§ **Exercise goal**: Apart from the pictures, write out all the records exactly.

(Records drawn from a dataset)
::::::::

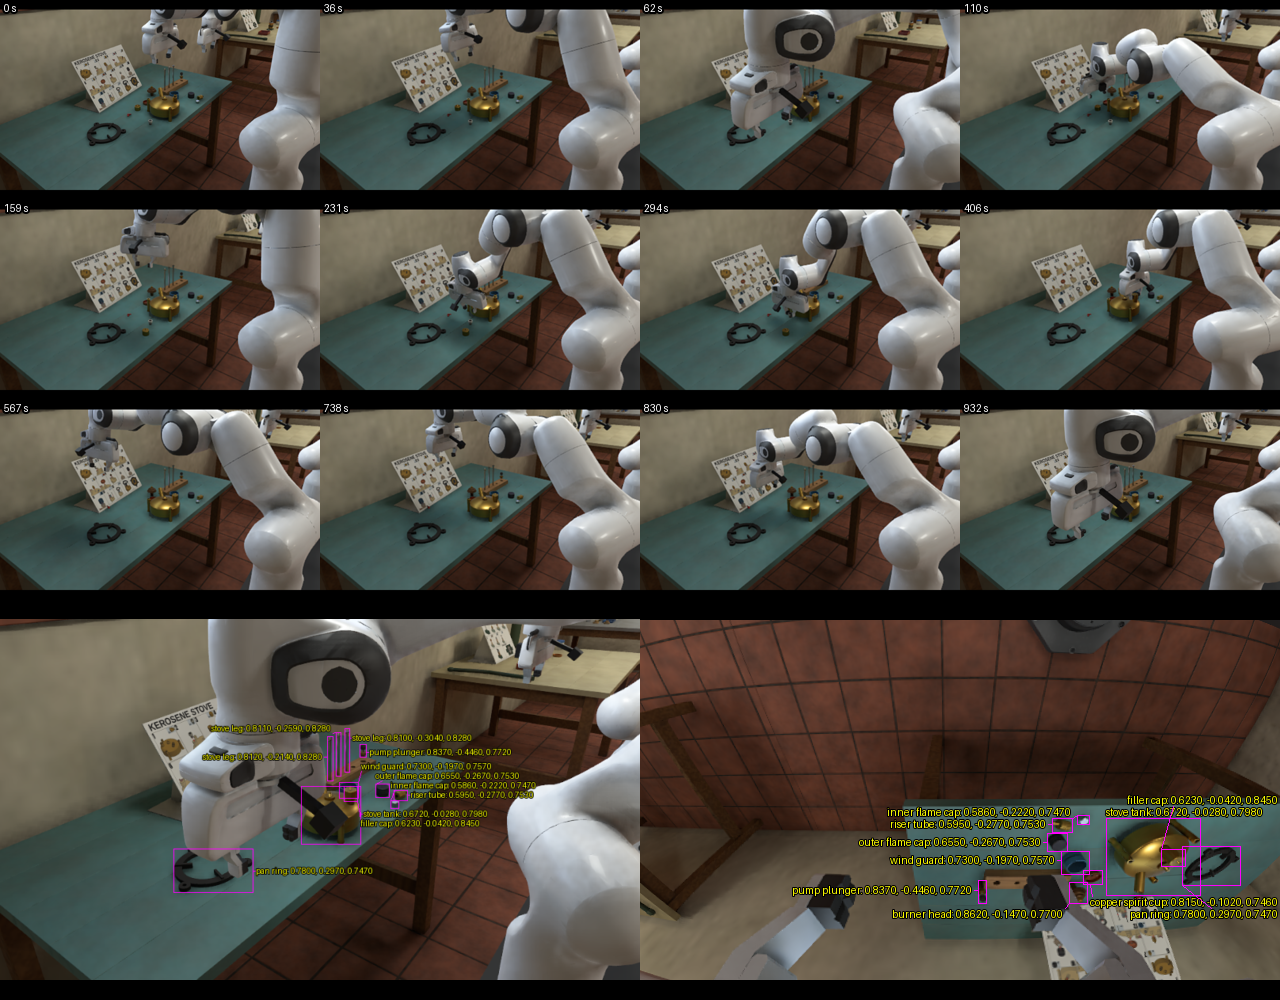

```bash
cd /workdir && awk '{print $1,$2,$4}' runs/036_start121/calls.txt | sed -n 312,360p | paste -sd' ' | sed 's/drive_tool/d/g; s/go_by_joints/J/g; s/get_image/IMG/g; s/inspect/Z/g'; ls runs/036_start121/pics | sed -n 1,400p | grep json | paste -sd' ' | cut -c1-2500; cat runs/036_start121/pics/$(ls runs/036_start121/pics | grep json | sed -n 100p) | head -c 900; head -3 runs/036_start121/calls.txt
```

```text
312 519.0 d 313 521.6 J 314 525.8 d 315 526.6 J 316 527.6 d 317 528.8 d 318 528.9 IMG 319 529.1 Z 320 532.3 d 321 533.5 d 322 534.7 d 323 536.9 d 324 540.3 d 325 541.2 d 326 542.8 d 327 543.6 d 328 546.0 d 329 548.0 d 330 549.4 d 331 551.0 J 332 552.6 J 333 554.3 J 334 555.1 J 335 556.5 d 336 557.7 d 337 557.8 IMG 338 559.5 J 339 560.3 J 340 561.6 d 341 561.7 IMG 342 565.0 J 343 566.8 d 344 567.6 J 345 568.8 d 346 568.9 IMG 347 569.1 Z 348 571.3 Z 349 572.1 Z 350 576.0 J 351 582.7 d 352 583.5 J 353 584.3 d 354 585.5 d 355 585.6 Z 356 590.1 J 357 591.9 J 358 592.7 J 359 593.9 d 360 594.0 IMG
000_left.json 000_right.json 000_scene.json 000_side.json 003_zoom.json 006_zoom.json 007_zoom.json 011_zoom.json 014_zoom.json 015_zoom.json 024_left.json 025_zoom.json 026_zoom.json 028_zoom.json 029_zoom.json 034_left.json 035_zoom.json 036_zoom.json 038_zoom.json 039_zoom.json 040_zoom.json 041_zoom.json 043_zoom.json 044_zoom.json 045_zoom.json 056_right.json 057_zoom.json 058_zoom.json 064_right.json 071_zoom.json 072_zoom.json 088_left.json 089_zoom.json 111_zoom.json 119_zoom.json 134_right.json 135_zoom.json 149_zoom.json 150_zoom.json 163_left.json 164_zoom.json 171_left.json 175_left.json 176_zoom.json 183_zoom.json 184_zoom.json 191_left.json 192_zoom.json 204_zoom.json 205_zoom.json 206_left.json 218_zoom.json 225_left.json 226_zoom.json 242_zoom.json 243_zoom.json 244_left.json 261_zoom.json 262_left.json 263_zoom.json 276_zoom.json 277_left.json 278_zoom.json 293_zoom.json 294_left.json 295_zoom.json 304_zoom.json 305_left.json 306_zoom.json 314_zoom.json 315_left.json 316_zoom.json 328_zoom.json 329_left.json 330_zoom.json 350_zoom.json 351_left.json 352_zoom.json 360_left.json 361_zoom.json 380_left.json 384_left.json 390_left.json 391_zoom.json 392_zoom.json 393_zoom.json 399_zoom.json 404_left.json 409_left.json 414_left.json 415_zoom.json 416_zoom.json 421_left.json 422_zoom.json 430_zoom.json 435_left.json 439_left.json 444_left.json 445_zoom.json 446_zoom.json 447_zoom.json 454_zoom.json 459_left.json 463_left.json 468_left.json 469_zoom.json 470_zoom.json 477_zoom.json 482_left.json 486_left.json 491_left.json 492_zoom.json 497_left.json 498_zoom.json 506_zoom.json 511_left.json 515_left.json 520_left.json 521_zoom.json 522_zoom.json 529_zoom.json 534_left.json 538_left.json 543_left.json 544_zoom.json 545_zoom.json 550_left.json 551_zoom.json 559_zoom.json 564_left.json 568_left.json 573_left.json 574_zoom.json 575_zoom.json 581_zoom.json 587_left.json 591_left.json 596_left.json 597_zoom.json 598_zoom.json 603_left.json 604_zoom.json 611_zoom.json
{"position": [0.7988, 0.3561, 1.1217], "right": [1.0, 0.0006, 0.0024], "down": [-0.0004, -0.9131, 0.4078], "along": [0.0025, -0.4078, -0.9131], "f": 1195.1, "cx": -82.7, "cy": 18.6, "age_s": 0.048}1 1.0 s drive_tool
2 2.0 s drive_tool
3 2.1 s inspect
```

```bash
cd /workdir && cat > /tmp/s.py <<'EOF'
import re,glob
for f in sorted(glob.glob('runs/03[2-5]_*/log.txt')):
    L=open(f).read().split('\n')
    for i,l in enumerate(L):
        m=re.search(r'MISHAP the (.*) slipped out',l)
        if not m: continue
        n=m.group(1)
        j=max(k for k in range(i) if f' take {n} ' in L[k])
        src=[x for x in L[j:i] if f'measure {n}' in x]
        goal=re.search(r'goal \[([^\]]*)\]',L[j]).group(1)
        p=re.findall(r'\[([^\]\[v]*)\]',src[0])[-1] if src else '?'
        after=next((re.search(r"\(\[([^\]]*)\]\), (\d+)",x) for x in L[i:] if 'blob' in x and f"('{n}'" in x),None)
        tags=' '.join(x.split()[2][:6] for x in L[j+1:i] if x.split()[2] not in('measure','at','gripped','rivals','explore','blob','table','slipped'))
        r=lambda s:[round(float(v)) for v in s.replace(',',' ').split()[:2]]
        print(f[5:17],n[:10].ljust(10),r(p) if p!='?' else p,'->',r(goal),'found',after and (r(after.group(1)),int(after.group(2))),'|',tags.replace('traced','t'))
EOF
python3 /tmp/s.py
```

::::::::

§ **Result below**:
```bash
cd /workdir && awk '{print $1,$2,$4}' runs/036_start121/calls.txt | sed -n 312,360p | paste -sd' ' | sed 's/drive_tool/d/g; s/go_by_joints/J/g; s/get_image/IMG/g; s/inspect/Z/g'; ls runs/036_start121/pics | sed -n 1,400p | grep json | paste -sd' ' | cut -c1-2500; cat runs/036_start121/pics/$(ls runs/036_start121/pics | grep json | sed -n 100p) | head -c 900; head -3 runs/036_start121/calls.txt
```

```text
312 519.0 d 313 521.6 J 314 525.8 d 315 526.6 J 316 527.6 d 317 528.8 d 318 528.9 IMG 319 529.1 Z 320 532.3 d 321 533.5 d 322 534.7 d 323 536.9 d 324 540.3 d 325 541.2 d 326 542.8 d 327 543.6 d 328 546.0 d 329 548.0 d 330 549.4 d 331 551.0 J 332 552.6 J 333 554.3 J 334 555.1 J 335 556.5 d 336 557.7 d 337 557.8 IMG 338 559.5 J 339 560.3 J 340 561.6 d 341 561.7 IMG 342 565.0 J 343 566.8 d 344 567.6 J 345 568.8 d 346 568.9 IMG 347 569.1 Z 348 571.3 Z 349 572.1 Z 350 576.0 J 351 582.7 d 352 583.5 J 353 584.3 d 354 585.5 d 355 585.6 Z 356 590.1 J 357 591.9 J 358 592.7 J 359 593.9 d 360 594.0 IMG
000_left.json 000_right.json 000_scene.json 000_side.json 003_zoom.json 006_zoom.json 007_zoom.json 011_zoom.json 014_zoom.json 015_zoom.json 024_left.json 025_zoom.json 026_zoom.json 028_zoom.json 029_zoom.json 034_left.json 035_zoom.json 036_zoom.json 038_zoom.json 039_zoom.json 040_zoom.json 041_zoom.json 043_zoom.json 044_zoom.json 045_zoom.json 056_right.json 057_zoom.json 058_zoom.json 064_right.json 071_zoom.json 072_zoom.json 088_left.json 089_zoom.json 111_zoom.json 119_zoom.json 134_right.json 135_zoom.json 149_zoom.json 150_zoom.json 163_left.json 164_zoom.json 171_left.json 175_left.json 176_zoom.json 183_zoom.json 184_zoom.json 191_left.json 192_zoom.json 204_zoom.json 205_zoom.json 206_left.json 218_zoom.json 225_left.json 226_zoom.json 242_zoom.json 243_zoom.json 244_left.json 261_zoom.json 262_left.json 263_zoom.json 276_zoom.json 277_left.json 278_zoom.json 293_zoom.json 294_left.json 295_zoom.json 304_zoom.json 305_left.json 306_zoom.json 314_zoom.json 315_left.json 316_zoom.json 328_zoom.json 329_left.json 330_zoom.json 350_zoom.json 351_left.json 352_zoom.json 360_left.json 361_zoom.json 380_left.json 384_left.json 390_left.json 391_zoom.json 392_zoom.json 393_zoom.json 399_zoom.json 404_left.json 409_left.json 414_left.json 415_zoom.json 416_zoom.json 421_left.json 422_zoom.json 430_zoom.json 435_left.json 439_left.json 444_left.json 445_zoom.json 446_zoom.json 447_zoom.json 454_zoom.json 459_left.json 463_left.json 468_left.json 469_zoom.json 470_zoom.json 477_zoom.json 482_left.json 486_left.json 491_left.json 492_zoom.json 497_left.json 498_zoom.json 506_zoom.json 511_left.json 515_left.json 520_left.json 521_zoom.json 522_zoom.json 529_zoom.json 534_left.json 538_left.json 543_left.json 544_zoom.json 545_zoom.json 550_left.json 551_zoom.json 559_zoom.json 564_left.json 568_left.json 573_left.json 574_zoom.json 575_zoom.json 581_zoom.json 587_left.json 591_left.json 596_left.json 597_zoom.json 598_zoom.json 603_left.json 604_zoom.json 611_zoom.json
{"position": [0.7988, 0.3561, 1.1217], "right": [1.0, 0.0006, 0.0024], "down": [-0.0004, -0.9131, 0.4078], "along": [0.0025, -0.4078, -0.9131], "f": 1195.1, "cx": -82.7, "cy": 18.6, "age_s": 0.048}1 1.0 s drive_tool
2 2.0 s drive_tool
3 2.1 s inspect
```

```bash
cd /workdir && cat > /tmp/s.py <<'EOF'
import re,glob
for f in sorted(glob.glob('runs/03[2-5]_*/log.txt')):
    L=open(f).read().split('\n')
    for i,l in enumerate(L):
        m=re.search(r'MISHAP the (.*) slipped out',l)
        if not m: continue
        n=m.group(1)
        j=max(k for k in range(i) if f' take {n} ' in L[k])
        src=[x for x in L[j:i] if f'measure {n}' in x]
        goal=re.search(r'goal \[([^\]]*)\]',L[j]).group(1)
        p=re.findall(r'\[([^\]\[v]*)\]',src[0])[-1] if src else '?'
        after=next((re.search(r"\(\[([^\]]*)\]\), (\d+)",x) for x in L[i:] if 'blob' in x and f"('{n}'" in x),None)
        tags=' '.join(x.split()[2][:6] for x in L[j+1:i] if x.split()[2] not in('measure','at','gripped','rivals','explore','blob','table','slipped'))
        r=lambda s:[round(float(v)) for v in s.replace(',',' ').split()[:2]]
        print(f[5:17],n[:10].ljust(10),r(p) if p!='?' else p,'->',r(goal),'found',after and (r(after.group(1)),int(after.group(2))),'|',tags.replace('traced','t'))
EOF
python3 /tmp/s.py
```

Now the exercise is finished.